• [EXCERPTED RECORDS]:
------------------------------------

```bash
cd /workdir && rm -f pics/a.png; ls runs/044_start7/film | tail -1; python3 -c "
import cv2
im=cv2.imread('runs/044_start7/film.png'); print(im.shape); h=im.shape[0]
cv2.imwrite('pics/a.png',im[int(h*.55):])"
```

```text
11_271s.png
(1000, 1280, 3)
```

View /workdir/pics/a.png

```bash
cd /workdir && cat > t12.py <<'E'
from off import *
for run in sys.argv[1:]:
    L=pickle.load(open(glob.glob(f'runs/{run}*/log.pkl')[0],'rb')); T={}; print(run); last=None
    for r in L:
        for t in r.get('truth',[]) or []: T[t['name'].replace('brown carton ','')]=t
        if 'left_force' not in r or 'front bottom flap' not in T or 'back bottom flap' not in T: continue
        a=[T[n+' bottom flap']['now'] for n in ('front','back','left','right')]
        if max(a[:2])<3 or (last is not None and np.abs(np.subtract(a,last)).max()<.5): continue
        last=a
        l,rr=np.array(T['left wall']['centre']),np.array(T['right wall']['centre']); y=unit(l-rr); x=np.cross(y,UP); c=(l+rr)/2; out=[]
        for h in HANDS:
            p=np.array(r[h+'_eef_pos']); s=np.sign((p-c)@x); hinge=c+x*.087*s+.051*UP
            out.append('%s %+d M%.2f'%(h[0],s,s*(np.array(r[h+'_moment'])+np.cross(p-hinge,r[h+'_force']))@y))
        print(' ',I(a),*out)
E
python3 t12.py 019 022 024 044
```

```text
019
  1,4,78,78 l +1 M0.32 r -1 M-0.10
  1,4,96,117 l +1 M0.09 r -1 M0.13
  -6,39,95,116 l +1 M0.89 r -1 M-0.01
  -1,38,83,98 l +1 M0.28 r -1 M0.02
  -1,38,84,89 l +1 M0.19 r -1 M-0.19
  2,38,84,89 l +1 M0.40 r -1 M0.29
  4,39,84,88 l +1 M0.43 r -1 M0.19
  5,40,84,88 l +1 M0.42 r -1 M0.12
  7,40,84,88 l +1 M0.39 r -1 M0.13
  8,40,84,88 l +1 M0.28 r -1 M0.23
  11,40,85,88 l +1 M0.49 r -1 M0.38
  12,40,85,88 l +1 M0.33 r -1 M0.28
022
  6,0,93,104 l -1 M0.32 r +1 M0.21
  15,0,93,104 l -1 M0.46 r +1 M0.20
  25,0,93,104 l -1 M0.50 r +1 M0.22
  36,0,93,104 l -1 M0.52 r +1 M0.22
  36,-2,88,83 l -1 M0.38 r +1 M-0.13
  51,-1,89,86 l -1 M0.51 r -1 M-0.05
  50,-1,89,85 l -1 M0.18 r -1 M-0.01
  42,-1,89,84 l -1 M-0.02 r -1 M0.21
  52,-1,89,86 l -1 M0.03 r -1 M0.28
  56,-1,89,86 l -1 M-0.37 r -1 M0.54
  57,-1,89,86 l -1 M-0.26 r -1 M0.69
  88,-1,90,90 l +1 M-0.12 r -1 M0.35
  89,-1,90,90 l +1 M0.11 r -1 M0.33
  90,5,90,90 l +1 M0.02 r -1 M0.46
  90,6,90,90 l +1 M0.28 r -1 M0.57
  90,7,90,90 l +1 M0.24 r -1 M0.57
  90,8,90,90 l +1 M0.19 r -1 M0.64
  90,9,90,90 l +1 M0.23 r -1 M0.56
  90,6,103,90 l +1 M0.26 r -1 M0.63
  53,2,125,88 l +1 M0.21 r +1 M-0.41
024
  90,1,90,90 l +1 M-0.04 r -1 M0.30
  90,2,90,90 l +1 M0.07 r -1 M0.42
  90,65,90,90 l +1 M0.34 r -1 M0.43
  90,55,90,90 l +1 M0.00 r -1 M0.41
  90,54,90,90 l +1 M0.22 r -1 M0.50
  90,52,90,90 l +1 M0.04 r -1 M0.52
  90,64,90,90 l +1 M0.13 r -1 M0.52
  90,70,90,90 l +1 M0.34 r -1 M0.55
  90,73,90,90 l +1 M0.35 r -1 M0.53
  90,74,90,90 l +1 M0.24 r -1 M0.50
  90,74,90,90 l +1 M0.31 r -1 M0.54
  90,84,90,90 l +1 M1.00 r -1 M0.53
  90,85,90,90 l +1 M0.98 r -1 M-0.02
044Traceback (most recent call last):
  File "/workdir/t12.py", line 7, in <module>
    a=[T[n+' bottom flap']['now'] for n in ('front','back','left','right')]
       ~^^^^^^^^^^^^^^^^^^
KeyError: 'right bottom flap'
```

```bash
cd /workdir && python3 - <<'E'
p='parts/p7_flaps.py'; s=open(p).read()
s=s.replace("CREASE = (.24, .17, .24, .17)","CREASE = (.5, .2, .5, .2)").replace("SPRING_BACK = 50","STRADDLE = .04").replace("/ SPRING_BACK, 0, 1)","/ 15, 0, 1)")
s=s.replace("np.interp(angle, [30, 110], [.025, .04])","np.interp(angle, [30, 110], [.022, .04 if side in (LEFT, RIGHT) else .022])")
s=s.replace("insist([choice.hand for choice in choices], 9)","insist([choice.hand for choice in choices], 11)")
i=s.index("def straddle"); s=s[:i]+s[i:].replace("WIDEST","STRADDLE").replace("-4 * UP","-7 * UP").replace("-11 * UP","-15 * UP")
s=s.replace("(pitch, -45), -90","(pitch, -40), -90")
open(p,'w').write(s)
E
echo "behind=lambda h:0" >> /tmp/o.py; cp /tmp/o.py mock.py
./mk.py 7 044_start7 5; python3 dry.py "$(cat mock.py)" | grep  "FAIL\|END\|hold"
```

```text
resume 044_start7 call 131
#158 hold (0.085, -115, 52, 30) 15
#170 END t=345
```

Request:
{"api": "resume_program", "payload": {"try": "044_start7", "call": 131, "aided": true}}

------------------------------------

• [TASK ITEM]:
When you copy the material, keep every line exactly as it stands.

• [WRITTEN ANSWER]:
```bash
cd /workdir && rm -f pics/a.png; ls runs/044_start7/film | tail -1; python3 -c "
import cv2
im=cv2.imread('runs/044_start7/film.png'); print(im.shape); h=im.shape[0]
cv2.imwrite('pics/a.png',im[int(h*.55):])"
```

```text
11_271s.png
(1000, 1280, 3)
```

View /workdir/pics/a.png

```bash
cd /workdir && cat > t12.py <<'E'
from off import *
for run in sys.argv[1:]:
    L=pickle.load(open(glob.glob(f'runs/{run}*/log.pkl')[0],'rb')); T={}; print(run); last=None
    for r in L:
        for t in r.get('truth',[]) or []: T[t['name'].replace('brown carton ','')]=t
        if 'left_force' not in r or 'front bottom flap' not in T or 'back bottom flap' not in T: continue
        a=[T[n+' bottom flap']['now'] for n in ('front','back','left','right')]
        if max(a[:2])<3 or (last is not None and np.abs(np.subtract(a,last)).max()<.5): continue
        last=a
        l,rr=np.array(T['left wall']['centre']),np.array(T['right wall']['centre']); y=unit(l-rr); x=np.cross(y,UP); c=(l+rr)/2; out=[]
        for h in HANDS:
            p=np.array(r[h+'_eef_pos']); s=np.sign((p-c)@x); hinge=c+x*.087*s+.051*UP
            out.append('%s %+d M%.2f'%(h[0],s,s*(np.array(r[h+'_moment'])+np.cross(p-hinge,r[h+'_force']))@y))
        print(' ',I(a),*out)
E
python3 t12.py 019 022 024 044
```

```text
019
  1,4,78,78 l +1 M0.32 r -1 M-0.10
  1,4,96,117 l +1 M0.09 r -1 M0.13
  -6,39,95,116 l +1 M0.89 r -1 M-0.01
  -1,38,83,98 l +1 M0.28 r -1 M0.02
  -1,38,84,89 l +1 M0.19 r -1 M-0.19
  2,38,84,89 l +1 M0.40 r -1 M0.29
  4,39,84,88 l +1 M0.43 r -1 M0.19
  5,40,84,88 l +1 M0.42 r -1 M0.12
  7,40,84,88 l +1 M0.39 r -1 M0.13
  8,40,84,88 l +1 M0.28 r -1 M0.23
  11,40,85,88 l +1 M0.49 r -1 M0.38
  12,40,85,88 l +1 M0.33 r -1 M0.28
022
  6,0,93,104 l -1 M0.32 r +1 M0.21
  15,0,93,104 l -1 M0.46 r +1 M0.20
  25,0,93,104 l -1 M0.50 r +1 M0.22
  36,0,93,104 l -1 M0.52 r +1 M0.22
  36,-2,88,83 l -1 M0.38 r +1 M-0.13
  51,-1,89,86 l -1 M0.51 r -1 M-0.05
  50,-1,89,85 l -1 M0.18 r -1 M-0.01
  42,-1,89,84 l -1 M-0.02 r -1 M0.21
  52,-1,89,86 l -1 M0.03 r -1 M0.28
  56,-1,89,86 l -1 M-0.37 r -1 M0.54
  57,-1,89,86 l -1 M-0.26 r -1 M0.69
  88,-1,90,90 l +1 M-0.12 r -1 M0.35
  89,-1,90,90 l +1 M0.11 r -1 M0.33
  90,5,90,90 l +1 M0.02 r -1 M0.46
  90,6,90,90 l +1 M0.28 r -1 M0.57
  90,7,90,90 l +1 M0.24 r -1 M0.57
  90,8,90,90 l +1 M0.19 r -1 M0.64
  90,9,90,90 l +1 M0.23 r -1 M0.56
  90,6,103,90 l +1 M0.26 r -1 M0.63
  53,2,125,88 l +1 M0.21 r +1 M-0.41
024
  90,1,90,90 l +1 M-0.04 r -1 M0.30
  90,2,90,90 l +1 M0.07 r -1 M0.42
  90,65,90,90 l +1 M0.34 r -1 M0.43
  90,55,90,90 l +1 M0.00 r -1 M0.41
  90,54,90,90 l +1 M0.22 r -1 M0.50
  90,52,90,90 l +1 M0.04 r -1 M0.52
  90,64,90,90 l +1 M0.13 r -1 M0.52
  90,70,90,90 l +1 M0.34 r -1 M0.55
  90,73,90,90 l +1 M0.35 r -1 M0.53
  90,74,90,90 l +1 M0.24 r -1 M0.50
  90,74,90,90 l +1 M0.31 r -1 M0.54
  90,84,90,90 l +1 M1.00 r -1 M0.53
  90,85,90,90 l +1 M0.98 r -1 M-0.02
044Traceback (most recent call last):
  File "/workdir/t12.py", line 7, in <module>
    a=[T[n+' bottom flap']['now'] for n in ('front','back','left','right')]
       ~^^^^^^^^^^^^^^^^^^
KeyError: 'right bottom flap'
```

```bash
cd /workdir && python3 - <<'E'
p='parts/p7_flaps.py'; s=open(p).read()
s=s.replace("CREASE = (.24, .17, .24, .17)","CREASE = (.5, .2, .5, .2)").replace("SPRING_BACK = 50","STRADDLE = .04").replace("/ SPRING_BACK, 0, 1)","/ 15, 0, 1)")
s=s.replace("np.interp(angle, [30, 110], [.025, .04])","np.interp(angle, [30, 110], [.022, .04 if side in (LEFT, RIGHT) else .022])")
s=s.replace("insist([choice.hand for choice in choices], 9)","insist([choice.hand for choice in choices], 11)")
i=s.index("def straddle"); s=s[:i]+s[i:].replace("WIDEST","STRADDLE").replace("-4 * UP","-7 * UP").replace("-11 * UP","-15 * UP")
s=s.replace("(pitch, -45), -90","(pitch, -40), -90")
open(p,'w').write(s)
E
echo "behind=lambda h:0" >> /tmp/o.py; cp /tmp/o.py mock.py
./mk.py 7 044_start7 5; python3 dry.py "$(cat mock.py)" | grep  "FAIL\|END\|hold"
```

```text
resume 044_start7 call 131
#158 hold (0.085, -115, 52, 30) 15
#170 END t=345
```

Request:
{"api": "resume_program", "payload": {"try": "044_start7", "call": 131, "aided": true}}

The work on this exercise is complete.